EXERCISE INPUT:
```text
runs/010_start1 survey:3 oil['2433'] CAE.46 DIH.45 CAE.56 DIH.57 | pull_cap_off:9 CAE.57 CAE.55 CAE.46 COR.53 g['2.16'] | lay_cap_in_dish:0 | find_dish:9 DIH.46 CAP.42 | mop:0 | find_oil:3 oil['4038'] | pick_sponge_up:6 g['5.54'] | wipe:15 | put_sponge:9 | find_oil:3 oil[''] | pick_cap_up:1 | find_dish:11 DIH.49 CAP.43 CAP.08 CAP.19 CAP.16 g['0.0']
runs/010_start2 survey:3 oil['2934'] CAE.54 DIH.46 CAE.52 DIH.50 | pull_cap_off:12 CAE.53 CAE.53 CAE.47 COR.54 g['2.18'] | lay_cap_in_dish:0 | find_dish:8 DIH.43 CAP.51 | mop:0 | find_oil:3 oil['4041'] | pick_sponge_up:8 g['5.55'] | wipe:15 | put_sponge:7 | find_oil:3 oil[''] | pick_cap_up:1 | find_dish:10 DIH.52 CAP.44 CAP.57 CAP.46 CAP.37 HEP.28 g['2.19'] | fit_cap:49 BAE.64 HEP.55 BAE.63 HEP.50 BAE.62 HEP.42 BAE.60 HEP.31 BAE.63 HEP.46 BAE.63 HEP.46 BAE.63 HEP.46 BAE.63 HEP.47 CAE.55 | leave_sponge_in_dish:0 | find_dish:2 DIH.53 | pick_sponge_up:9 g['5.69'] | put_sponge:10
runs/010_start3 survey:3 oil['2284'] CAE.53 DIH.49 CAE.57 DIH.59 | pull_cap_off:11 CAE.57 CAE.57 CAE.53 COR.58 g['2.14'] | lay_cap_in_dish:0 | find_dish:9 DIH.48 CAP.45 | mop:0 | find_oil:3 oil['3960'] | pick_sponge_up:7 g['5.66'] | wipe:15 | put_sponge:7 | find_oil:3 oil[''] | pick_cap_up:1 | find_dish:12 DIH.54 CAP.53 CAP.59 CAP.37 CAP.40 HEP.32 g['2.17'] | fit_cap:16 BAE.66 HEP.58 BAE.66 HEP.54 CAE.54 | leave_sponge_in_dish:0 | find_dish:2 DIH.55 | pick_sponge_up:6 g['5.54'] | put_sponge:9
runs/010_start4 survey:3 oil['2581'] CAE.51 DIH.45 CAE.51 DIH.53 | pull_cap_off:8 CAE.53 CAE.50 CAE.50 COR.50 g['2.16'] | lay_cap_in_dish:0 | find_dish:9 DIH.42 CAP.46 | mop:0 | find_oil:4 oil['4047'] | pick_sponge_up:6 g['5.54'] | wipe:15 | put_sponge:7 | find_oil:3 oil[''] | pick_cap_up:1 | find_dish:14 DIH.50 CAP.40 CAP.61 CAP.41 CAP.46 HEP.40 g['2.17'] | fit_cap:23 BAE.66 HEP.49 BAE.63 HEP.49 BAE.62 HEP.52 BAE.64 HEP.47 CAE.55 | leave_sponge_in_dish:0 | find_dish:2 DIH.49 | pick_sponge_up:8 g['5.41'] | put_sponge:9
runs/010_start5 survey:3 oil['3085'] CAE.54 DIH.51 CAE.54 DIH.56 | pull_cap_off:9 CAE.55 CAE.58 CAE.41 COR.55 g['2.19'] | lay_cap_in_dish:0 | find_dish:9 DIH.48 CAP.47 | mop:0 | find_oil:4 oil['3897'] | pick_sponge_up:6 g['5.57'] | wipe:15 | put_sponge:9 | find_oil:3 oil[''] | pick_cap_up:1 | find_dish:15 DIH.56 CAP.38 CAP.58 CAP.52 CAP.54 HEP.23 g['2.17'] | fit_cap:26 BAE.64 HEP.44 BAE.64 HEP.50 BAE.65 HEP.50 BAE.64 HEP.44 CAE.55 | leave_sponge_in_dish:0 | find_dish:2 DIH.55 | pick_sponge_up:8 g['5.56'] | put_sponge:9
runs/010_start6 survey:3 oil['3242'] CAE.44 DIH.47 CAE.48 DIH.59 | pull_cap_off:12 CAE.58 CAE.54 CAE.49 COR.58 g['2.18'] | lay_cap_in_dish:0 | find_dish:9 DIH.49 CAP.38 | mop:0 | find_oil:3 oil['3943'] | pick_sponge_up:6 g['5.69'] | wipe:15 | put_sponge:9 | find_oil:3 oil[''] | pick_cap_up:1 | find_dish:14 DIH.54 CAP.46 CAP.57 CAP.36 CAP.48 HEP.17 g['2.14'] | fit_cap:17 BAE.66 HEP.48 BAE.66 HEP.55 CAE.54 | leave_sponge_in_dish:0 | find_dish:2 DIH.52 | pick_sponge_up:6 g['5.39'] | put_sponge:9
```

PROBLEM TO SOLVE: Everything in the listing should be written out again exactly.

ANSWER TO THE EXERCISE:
```text
runs/010_start1 survey:3 oil['2433'] CAE.46 DIH.45 CAE.56 DIH.57 | pull_cap_off:9 CAE.57 CAE.55 CAE.46 COR.53 g['2.16'] | lay_cap_in_dish:0 | find_dish:9 DIH.46 CAP.42 | mop:0 | find_oil:3 oil['4038'] | pick_sponge_up:6 g['5.54'] | wipe:15 | put_sponge:9 | find_oil:3 oil[''] | pick_cap_up:1 | find_dish:11 DIH.49 CAP.43 CAP.08 CAP.19 CAP.16 g['0.0']
runs/010_start2 survey:3 oil['2934'] CAE.54 DIH.46 CAE.52 DIH.50 | pull_cap_off:12 CAE.53 CAE.53 CAE.47 COR.54 g['2.18'] | lay_cap_in_dish:0 | find_dish:8 DIH.43 CAP.51 | mop:0 | find_oil:3 oil['4041'] | pick_sponge_up:8 g['5.55'] | wipe:15 | put_sponge:7 | find_oil:3 oil[''] | pick_cap_up:1 | find_dish:10 DIH.52 CAP.44 CAP.57 CAP.46 CAP.37 HEP.28 g['2.19'] | fit_cap:49 BAE.64 HEP.55 BAE.63 HEP.50 BAE.62 HEP.42 BAE.60 HEP.31 BAE.63 HEP.46 BAE.63 HEP.46 BAE.63 HEP.46 BAE.63 HEP.47 CAE.55 | leave_sponge_in_dish:0 | find_dish:2 DIH.53 | pick_sponge_up:9 g['5.69'] | put_sponge:10
runs/010_start3 survey:3 oil['2284'] CAE.53 DIH.49 CAE.57 DIH.59 | pull_cap_off:11 CAE.57 CAE.57 CAE.53 COR.58 g['2.14'] | lay_cap_in_dish:0 | find_dish:9 DIH.48 CAP.45 | mop:0 | find_oil:3 oil['3960'] | pick_sponge_up:7 g['5.66'] | wipe:15 | put_sponge:7 | find_oil:3 oil[''] | pick_cap_up:1 | find_dish:12 DIH.54 CAP.53 CAP.59 CAP.37 CAP.40 HEP.32 g['2.17'] | fit_cap:16 BAE.66 HEP.58 BAE.66 HEP.54 CAE.54 | leave_sponge_in_dish:0 | find_dish:2 DIH.55 | pick_sponge_up:6 g['5.54'] | put_sponge:9
runs/010_start4 survey:3 oil['2581'] CAE.51 DIH.45 CAE.51 DIH.53 | pull_cap_off:8 CAE.53 CAE.50 CAE.50 COR.50 g['2.16'] | lay_cap_in_dish:0 | find_dish:9 DIH.42 CAP.46 | mop:0 | find_oil:4 oil['4047'] | pick_sponge_up:6 g['5.54'] | wipe:15 | put_sponge:7 | find_oil:3 oil[''] | pick_cap_up:1 | find_dish:14 DIH.50 CAP.40 CAP.61 CAP.41 CAP.46 HEP.40 g['2.17'] | fit_cap:23 BAE.66 HEP.49 BAE.63 HEP.49 BAE.62 HEP.52 BAE.64 HEP.47 CAE.55 | leave_sponge_in_dish:0 | find_dish:2 DIH.49 | pick_sponge_up:8 g['5.41'] | put_sponge:9
runs/010_start5 survey:3 oil['3085'] CAE.54 DIH.51 CAE.54 DIH.56 | pull_cap_off:9 CAE.55 CAE.58 CAE.41 COR.55 g['2.19'] | lay_cap_in_dish:0 | find_dish:9 DIH.48 CAP.47 | mop:0 | find_oil:4 oil['3897'] | pick_sponge_up:6 g['5.57'] | wipe:15 | put_sponge:9 | find_oil:3 oil[''] | pick_cap_up:1 | find_dish:15 DIH.56 CAP.38 CAP.58 CAP.52 CAP.54 HEP.23 g['2.17'] | fit_cap:26 BAE.64 HEP.44 BAE.64 HEP.50 BAE.65 HEP.50 BAE.64 HEP.44 CAE.55 | leave_sponge_in_dish:0 | find_dish:2 DIH.55 | pick_sponge_up:8 g['5.56'] | put_sponge:9
runs/010_start6 survey:3 oil['3242'] CAE.44 DIH.47 CAE.48 DIH.59 | pull_cap_off:12 CAE.58 CAE.54 CAE.49 COR.58 g['2.18'] | lay_cap_in_dish:0 | find_dish:9 DIH.49 CAP.38 | mop:0 | find_oil:3 oil['3943'] | pick_sponge_up:6 g['5.69'] | wipe:15 | put_sponge:9 | find_oil:3 oil[''] | pick_cap_up:1 | find_dish:14 DIH.54 CAP.46 CAP.57 CAP.36 CAP.48 HEP.17 g['2.14'] | fit_cap:17 BAE.66 HEP.48 BAE.66 HEP.55 CAE.54 | leave_sponge_in_dish:0 | find_dish:2 DIH.52 | pick_sponge_up:6 g['5.39'] | put_sponge:9
```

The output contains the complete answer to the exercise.